Association between Cytomegalovirus Seropositivity or Titres and Cardiovascular Disease: Systematic Review and Meta-Analysis of Prospective Evidence
Established risk factors for cardiovascular disease (CVD) do not fully explain CVD risk. Cytomegalovirus (CMV) has been linked to development of CVD among transplant recipients, but its association with CVD in immunocompetent adults is not established.
Embase®, Medline® and Web of Science® were searched in April 2014. Titles, abstracts and full-text articles were screened and meta-analysed using a priori criteria.

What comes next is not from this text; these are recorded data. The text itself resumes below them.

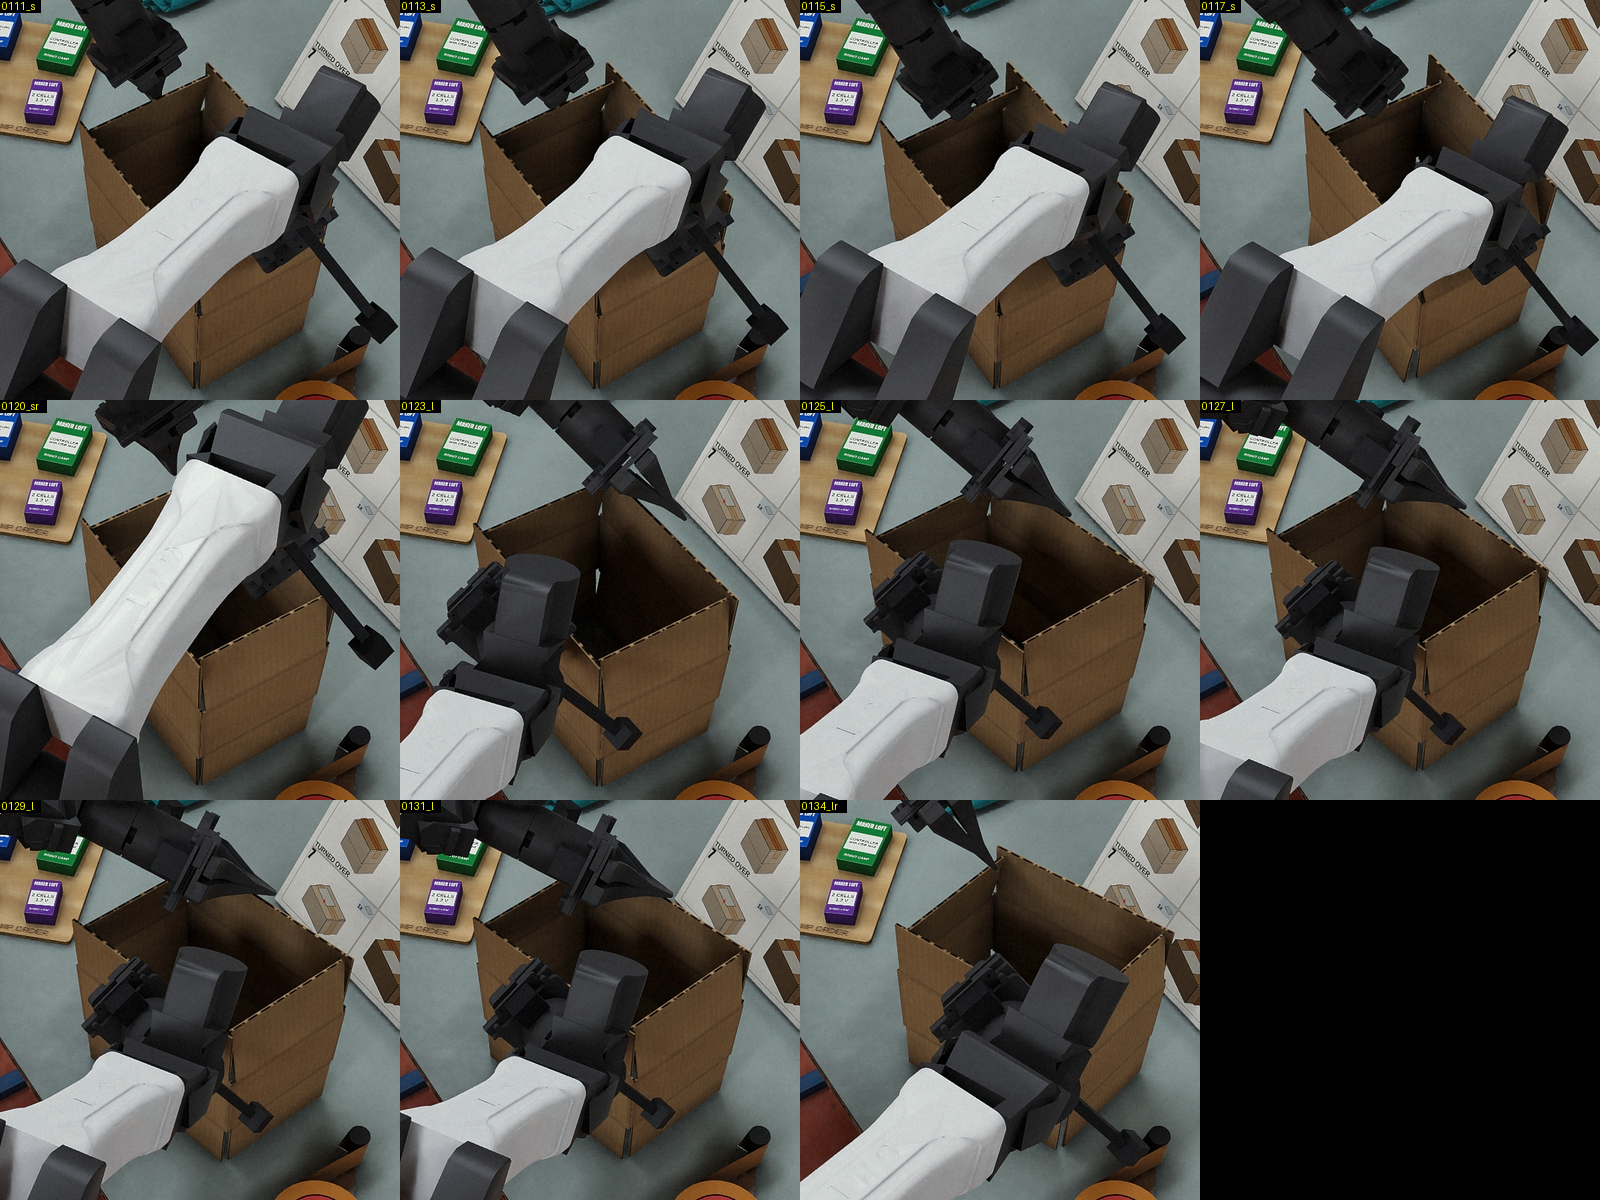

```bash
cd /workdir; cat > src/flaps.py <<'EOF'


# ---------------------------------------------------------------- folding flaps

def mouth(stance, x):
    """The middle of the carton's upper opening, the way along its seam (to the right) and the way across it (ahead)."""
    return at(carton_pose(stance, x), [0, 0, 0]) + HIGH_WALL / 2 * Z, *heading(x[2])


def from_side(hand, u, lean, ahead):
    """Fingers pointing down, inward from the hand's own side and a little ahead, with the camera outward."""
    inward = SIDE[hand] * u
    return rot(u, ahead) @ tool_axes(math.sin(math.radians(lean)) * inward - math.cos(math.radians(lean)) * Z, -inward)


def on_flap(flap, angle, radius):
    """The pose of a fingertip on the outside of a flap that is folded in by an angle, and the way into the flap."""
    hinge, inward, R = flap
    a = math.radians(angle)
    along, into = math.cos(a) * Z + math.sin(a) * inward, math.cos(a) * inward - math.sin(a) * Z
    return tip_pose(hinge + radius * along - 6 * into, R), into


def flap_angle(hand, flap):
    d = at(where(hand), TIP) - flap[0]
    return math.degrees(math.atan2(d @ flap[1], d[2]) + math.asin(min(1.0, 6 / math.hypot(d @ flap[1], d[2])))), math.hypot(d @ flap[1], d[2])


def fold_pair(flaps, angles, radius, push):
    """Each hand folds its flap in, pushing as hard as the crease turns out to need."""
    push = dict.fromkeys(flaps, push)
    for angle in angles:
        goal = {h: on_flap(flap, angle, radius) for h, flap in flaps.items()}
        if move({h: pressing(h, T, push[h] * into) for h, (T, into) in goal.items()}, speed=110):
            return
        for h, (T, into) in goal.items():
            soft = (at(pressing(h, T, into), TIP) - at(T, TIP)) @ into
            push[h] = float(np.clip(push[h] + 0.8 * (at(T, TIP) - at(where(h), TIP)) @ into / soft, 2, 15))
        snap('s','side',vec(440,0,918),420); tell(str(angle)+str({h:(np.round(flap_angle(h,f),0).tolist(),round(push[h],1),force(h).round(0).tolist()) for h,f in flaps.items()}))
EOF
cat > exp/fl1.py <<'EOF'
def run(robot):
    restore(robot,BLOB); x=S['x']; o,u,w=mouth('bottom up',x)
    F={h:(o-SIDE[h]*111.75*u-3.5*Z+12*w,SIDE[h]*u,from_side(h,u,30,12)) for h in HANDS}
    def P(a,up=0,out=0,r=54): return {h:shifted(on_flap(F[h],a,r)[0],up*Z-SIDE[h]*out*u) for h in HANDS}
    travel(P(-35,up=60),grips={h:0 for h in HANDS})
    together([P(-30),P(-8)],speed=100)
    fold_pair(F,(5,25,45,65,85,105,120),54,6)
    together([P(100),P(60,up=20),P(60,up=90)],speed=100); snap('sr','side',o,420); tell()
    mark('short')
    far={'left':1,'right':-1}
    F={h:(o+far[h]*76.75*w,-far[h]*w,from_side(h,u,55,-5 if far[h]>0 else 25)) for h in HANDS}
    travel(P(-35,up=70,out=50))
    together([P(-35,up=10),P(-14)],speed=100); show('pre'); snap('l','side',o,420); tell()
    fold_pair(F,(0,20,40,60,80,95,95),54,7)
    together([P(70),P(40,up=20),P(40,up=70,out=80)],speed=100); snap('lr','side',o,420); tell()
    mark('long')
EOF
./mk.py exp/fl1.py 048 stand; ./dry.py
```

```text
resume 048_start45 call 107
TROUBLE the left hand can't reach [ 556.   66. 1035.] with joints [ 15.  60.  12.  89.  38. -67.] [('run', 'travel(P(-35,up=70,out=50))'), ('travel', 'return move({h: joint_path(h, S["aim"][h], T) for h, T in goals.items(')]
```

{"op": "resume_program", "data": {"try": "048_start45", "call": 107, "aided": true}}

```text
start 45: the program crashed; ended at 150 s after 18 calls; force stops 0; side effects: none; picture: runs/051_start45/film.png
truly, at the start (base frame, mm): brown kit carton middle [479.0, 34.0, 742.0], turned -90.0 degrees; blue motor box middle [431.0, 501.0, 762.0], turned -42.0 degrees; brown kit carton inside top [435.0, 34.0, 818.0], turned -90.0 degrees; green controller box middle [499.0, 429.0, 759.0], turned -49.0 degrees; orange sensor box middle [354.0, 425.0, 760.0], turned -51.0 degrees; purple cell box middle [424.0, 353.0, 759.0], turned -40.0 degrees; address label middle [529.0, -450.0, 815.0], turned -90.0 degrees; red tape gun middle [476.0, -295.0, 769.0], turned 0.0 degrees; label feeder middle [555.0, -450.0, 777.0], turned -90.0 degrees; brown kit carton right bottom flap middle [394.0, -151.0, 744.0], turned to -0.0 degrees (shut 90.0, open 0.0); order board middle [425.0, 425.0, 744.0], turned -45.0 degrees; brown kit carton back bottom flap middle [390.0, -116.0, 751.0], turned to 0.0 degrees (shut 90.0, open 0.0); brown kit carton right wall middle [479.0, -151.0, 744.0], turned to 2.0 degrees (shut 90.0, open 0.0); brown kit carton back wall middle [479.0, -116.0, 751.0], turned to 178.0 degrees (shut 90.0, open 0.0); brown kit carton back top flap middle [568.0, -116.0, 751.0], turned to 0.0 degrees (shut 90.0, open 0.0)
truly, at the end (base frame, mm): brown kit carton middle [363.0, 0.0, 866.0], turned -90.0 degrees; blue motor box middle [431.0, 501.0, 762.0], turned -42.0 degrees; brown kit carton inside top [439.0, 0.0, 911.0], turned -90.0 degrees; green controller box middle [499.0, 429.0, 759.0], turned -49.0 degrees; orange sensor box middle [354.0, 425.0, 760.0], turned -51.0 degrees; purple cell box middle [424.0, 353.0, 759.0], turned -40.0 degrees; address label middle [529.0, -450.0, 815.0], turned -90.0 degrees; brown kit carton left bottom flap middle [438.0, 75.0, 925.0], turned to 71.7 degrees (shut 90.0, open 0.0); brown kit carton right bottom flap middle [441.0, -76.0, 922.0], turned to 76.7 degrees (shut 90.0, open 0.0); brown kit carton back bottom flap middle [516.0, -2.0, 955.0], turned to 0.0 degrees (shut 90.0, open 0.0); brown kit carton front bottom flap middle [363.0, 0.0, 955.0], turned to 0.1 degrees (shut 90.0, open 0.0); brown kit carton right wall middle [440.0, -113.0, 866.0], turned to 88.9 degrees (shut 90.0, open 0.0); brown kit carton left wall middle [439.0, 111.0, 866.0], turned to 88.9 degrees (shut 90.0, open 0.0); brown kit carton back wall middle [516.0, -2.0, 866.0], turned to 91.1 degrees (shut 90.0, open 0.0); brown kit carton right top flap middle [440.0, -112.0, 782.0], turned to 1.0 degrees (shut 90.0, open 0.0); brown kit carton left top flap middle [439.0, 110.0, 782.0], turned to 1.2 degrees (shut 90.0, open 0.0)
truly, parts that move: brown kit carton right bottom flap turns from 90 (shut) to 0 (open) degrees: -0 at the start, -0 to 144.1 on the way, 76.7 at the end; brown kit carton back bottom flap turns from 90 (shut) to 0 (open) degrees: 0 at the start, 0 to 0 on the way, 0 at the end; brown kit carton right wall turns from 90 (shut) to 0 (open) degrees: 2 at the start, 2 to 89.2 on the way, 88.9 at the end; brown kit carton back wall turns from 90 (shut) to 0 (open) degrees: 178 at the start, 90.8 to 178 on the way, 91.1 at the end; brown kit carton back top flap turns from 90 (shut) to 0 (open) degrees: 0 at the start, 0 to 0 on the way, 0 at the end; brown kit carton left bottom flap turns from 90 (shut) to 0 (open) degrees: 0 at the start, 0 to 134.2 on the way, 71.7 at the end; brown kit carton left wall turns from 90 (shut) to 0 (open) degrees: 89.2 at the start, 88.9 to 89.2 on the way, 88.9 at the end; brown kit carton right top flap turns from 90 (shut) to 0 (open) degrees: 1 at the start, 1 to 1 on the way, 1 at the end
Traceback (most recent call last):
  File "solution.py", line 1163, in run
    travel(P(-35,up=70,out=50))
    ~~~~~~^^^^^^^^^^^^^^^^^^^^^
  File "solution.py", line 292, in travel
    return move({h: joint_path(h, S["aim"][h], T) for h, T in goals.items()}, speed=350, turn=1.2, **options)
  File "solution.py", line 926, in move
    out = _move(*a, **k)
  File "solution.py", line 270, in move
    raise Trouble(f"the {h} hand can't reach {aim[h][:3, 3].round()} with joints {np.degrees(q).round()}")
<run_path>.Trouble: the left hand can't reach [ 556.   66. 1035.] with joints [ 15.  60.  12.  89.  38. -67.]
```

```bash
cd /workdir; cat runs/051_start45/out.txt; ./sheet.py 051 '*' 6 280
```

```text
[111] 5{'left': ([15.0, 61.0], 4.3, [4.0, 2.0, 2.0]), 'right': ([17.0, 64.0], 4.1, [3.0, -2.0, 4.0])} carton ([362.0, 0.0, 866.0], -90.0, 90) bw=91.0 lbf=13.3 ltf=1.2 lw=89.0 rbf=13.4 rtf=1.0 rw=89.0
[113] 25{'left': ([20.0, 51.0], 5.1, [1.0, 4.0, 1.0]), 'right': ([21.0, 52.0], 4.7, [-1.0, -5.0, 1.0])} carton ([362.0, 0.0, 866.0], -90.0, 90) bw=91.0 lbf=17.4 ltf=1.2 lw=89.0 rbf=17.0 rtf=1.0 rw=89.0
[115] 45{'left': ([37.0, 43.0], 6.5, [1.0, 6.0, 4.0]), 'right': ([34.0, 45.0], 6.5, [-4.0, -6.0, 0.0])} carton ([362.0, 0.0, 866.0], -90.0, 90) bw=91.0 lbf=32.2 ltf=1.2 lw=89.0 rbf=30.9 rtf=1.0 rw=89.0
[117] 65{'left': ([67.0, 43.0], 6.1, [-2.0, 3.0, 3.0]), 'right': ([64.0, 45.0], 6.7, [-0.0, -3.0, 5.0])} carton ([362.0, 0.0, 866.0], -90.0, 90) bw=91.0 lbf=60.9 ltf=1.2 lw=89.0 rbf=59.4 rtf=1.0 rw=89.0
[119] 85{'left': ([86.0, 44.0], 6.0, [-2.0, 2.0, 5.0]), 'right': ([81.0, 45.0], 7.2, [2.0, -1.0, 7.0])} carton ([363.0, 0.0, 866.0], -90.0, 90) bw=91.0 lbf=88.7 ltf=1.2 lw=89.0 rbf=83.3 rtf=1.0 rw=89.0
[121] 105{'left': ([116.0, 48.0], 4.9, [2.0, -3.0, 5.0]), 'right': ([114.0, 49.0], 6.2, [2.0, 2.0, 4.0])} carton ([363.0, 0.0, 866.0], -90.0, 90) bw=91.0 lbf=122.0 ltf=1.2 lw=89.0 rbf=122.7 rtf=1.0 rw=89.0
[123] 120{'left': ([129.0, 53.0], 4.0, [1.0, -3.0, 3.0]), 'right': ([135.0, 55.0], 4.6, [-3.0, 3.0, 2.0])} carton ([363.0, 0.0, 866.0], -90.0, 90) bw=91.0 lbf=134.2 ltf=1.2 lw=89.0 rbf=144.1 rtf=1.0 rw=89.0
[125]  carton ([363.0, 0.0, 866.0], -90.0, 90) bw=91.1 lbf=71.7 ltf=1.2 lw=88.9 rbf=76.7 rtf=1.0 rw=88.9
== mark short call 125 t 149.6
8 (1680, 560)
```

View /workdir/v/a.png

Of 2,658 titles screened, 25 prospective studies met criteria for synthesis. All included studies defined CMV exposure using serological tests with a clinically important CVD outcome, but varied substantially regarding potential bias, confounding, and sample size. Random-effects meta-analysis of studies examining CMV seropositivity and CVD revealed a null association in both 13 population-based studies (effect estimate, 0.99; 95% CI, 0.87–1.12) and in 10 studies of patients with previous history of CVD (1.13; 1.00–1.27). However, in the three population-based studies that examined CMV antibody levels and CVD, there was an indication of increased risk in CVD among participants with higher titres, with the most methodologically robust study reporting an adjusted hazard ratio (95% CI) of 1.21 (1.04–1.41) for participants in the highest tertile of titres versus seronegative subjects.
There appears to be a modest increased risk in CVD associated with higher CMV antibody levels. Given high burden of CVD and high seroprevelance of CMV among adults worldwide, this association is of potential public health relevance. Further research examining this association in other cohorts, and prospective studies correlating CMV antibody levels with direct measurements of active infection are necessary.